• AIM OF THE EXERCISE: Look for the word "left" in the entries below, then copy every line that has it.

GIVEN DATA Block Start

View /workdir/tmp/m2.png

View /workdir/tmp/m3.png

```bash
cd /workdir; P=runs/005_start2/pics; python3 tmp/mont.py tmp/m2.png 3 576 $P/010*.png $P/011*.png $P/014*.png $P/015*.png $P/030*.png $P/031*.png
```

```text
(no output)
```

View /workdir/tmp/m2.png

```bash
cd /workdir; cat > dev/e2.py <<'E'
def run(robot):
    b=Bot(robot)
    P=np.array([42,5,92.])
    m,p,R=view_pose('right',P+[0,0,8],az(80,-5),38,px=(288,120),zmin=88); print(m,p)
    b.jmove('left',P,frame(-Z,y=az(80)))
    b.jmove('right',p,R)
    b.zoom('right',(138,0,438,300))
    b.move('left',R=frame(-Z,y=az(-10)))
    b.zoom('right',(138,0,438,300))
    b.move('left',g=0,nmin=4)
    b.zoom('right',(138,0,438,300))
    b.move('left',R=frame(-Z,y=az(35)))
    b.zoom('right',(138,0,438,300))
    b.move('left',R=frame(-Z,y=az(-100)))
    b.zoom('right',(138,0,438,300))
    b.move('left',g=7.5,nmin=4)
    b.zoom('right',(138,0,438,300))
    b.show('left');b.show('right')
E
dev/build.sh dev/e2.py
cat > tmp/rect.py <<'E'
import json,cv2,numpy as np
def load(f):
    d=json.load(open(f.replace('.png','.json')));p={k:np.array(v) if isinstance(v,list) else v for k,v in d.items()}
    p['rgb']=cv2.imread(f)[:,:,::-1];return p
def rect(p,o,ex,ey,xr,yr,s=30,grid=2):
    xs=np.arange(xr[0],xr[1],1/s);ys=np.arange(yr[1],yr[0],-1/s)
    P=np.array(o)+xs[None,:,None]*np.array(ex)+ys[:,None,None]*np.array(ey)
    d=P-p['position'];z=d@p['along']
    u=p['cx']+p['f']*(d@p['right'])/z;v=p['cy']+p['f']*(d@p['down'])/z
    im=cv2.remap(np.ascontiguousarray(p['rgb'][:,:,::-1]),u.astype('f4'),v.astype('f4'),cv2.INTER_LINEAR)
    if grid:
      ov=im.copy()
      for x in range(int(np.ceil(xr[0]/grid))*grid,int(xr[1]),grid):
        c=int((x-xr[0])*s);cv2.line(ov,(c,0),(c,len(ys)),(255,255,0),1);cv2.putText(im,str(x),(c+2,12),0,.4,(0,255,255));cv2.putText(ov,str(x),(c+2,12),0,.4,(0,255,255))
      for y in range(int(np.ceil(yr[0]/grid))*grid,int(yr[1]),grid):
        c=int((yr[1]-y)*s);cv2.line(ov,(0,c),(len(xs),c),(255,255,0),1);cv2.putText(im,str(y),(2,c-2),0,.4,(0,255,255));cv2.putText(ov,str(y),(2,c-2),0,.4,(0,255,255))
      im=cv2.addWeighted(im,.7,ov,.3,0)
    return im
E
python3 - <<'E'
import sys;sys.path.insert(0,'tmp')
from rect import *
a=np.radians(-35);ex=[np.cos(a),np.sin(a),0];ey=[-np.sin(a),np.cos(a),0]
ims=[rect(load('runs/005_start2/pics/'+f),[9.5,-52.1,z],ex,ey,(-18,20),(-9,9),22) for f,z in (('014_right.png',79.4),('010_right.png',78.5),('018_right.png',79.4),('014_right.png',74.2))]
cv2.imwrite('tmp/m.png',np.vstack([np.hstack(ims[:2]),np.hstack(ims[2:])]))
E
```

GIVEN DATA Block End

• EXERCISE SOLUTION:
    b.jmove('left',P,frame(-Z,y=az(80)))
    b.move('left',R=frame(-Z,y=az(-10)))
    b.move('left',g=0,nmin=4)
    b.move('left',R=frame(-Z,y=az(35)))
    b.move('left',R=frame(-Z,y=az(-100)))
    b.move('left',g=7.5,nmin=4)
    b.show('left');b.show('right')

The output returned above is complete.